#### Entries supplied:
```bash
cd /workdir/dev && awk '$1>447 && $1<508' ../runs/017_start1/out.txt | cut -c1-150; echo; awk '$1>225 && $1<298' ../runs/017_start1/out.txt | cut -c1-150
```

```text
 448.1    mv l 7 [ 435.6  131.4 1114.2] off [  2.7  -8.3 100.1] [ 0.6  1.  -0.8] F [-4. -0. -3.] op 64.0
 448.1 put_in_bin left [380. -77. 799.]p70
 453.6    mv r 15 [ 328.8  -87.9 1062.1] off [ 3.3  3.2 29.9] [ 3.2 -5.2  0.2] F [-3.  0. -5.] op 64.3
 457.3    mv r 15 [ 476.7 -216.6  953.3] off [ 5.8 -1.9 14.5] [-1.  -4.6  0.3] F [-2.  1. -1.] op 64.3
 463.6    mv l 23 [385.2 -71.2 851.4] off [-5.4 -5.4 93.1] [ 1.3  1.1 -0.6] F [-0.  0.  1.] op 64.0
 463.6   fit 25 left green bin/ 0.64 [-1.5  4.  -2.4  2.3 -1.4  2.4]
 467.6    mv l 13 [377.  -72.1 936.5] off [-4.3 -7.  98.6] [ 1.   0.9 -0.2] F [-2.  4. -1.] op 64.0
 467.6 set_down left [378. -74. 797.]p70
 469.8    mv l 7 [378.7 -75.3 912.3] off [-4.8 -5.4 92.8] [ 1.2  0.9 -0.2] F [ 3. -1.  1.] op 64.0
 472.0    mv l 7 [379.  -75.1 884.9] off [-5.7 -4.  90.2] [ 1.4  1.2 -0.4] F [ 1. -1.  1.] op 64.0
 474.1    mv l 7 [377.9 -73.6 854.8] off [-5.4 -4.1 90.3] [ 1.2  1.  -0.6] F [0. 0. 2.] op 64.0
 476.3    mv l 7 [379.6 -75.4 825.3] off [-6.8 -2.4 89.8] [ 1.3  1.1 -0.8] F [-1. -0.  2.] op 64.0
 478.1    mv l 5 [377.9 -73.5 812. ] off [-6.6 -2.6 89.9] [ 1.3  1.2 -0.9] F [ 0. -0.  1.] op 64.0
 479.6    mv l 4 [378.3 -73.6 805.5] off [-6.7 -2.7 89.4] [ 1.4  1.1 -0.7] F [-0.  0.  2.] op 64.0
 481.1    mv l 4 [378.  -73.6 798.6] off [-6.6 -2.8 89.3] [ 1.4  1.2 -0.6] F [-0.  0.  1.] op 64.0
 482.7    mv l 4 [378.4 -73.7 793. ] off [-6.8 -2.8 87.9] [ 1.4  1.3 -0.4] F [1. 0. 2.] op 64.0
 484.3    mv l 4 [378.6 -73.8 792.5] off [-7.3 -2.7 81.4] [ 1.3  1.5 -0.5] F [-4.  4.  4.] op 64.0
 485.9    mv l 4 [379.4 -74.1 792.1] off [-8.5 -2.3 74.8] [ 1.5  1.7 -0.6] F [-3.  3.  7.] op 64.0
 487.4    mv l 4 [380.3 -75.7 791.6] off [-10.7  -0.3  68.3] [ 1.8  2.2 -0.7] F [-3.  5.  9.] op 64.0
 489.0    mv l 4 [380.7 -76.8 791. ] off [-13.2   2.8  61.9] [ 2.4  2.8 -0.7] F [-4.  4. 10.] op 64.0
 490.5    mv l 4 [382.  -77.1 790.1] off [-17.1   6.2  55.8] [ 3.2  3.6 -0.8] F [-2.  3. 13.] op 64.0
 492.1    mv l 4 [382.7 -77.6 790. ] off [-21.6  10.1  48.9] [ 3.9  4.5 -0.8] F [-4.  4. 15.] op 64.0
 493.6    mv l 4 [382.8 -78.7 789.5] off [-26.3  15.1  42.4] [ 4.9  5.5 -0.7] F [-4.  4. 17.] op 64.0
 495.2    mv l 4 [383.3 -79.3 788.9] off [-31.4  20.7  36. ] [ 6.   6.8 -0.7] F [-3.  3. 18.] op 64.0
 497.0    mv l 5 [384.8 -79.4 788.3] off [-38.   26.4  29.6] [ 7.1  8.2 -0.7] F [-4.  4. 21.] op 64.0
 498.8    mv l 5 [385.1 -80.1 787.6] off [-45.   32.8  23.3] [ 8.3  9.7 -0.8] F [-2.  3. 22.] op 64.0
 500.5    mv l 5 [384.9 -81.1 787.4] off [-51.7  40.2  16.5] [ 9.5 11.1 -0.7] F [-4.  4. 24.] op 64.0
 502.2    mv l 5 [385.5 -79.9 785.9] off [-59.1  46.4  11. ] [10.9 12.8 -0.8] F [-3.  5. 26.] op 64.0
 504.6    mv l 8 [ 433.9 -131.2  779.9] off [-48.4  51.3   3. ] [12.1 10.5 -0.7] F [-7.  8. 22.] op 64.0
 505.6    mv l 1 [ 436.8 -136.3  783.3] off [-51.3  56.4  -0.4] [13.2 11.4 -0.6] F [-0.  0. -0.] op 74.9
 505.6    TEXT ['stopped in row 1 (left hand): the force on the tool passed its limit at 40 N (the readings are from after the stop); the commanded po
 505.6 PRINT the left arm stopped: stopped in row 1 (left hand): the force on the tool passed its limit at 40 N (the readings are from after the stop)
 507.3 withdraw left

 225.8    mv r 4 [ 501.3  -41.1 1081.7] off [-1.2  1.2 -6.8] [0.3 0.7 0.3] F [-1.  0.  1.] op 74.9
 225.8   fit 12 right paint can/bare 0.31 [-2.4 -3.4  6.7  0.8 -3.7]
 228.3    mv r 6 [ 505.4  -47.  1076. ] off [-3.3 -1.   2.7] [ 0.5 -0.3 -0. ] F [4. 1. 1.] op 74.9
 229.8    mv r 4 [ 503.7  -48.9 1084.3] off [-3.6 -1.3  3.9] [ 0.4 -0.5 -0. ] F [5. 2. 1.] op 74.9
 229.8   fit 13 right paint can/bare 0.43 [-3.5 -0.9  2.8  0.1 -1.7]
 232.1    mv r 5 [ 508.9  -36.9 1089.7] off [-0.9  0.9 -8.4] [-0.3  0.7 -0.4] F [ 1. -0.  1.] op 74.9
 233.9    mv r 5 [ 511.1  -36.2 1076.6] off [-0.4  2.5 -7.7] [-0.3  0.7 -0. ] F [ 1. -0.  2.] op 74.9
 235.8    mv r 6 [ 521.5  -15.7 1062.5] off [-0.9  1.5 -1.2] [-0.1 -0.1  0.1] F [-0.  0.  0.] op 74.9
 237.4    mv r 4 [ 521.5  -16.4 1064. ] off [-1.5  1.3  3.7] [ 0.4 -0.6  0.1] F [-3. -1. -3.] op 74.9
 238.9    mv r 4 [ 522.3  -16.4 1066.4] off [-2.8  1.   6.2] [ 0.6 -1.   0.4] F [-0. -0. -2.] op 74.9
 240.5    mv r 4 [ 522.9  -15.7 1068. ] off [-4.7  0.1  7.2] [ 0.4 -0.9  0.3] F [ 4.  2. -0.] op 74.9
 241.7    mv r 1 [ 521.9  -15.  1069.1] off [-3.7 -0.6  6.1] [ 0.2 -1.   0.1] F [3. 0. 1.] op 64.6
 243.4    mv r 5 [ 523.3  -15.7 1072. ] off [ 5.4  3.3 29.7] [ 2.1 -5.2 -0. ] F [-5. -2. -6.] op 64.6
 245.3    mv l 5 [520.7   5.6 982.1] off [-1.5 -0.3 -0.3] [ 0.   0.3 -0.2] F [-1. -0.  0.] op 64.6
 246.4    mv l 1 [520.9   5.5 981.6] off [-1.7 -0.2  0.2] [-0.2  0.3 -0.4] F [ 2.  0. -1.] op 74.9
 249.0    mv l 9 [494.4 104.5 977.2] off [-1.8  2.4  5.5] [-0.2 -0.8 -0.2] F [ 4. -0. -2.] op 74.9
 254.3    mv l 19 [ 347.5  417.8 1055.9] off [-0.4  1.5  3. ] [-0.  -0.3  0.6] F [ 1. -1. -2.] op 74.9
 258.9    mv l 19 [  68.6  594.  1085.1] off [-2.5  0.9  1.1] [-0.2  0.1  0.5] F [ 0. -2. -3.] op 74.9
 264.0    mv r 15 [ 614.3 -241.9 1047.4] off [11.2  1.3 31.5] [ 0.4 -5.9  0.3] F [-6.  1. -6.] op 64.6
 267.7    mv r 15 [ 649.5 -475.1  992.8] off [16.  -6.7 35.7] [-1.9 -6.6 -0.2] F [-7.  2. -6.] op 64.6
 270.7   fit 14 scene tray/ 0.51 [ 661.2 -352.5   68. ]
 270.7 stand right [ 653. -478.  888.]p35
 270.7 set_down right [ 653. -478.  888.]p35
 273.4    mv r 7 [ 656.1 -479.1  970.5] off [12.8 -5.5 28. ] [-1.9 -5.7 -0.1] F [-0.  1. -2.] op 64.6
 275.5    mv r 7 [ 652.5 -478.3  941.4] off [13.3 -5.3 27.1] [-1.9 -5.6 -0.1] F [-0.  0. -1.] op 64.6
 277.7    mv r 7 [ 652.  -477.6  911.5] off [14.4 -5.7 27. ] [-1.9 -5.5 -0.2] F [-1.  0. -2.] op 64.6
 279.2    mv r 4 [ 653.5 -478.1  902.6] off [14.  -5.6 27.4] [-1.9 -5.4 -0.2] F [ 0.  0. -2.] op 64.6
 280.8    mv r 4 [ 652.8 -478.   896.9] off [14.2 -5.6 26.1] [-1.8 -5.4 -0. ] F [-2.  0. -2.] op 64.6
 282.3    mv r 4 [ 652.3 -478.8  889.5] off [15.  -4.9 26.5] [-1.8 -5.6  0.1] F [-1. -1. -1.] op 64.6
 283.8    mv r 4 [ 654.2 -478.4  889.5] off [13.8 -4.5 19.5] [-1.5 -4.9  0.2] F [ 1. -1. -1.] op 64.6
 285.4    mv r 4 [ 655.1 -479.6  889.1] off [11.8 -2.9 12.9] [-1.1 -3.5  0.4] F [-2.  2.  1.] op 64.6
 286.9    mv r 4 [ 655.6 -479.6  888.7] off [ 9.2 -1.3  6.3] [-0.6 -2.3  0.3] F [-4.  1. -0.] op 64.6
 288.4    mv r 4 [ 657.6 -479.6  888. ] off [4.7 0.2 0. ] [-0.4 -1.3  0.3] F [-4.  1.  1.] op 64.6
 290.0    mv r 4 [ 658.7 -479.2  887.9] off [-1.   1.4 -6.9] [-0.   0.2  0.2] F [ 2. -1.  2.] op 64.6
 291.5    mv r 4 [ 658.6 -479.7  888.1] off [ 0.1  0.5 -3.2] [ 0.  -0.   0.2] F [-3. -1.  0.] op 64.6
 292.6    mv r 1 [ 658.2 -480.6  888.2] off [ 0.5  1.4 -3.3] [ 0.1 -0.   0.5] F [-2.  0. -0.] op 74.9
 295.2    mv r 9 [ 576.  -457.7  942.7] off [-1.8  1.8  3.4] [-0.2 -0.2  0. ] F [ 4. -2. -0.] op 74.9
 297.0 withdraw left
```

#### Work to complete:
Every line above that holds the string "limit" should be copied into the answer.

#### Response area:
 505.6    TEXT ['stopped in row 1 (left hand): the force on the tool passed its limit at 40 N (the readings are from after the stop); the commanded po
 505.6 PRINT the left arm stopped: stopped in row 1 (left hand): the force on the tool passed its limit at 40 N (the readings are from after the stop)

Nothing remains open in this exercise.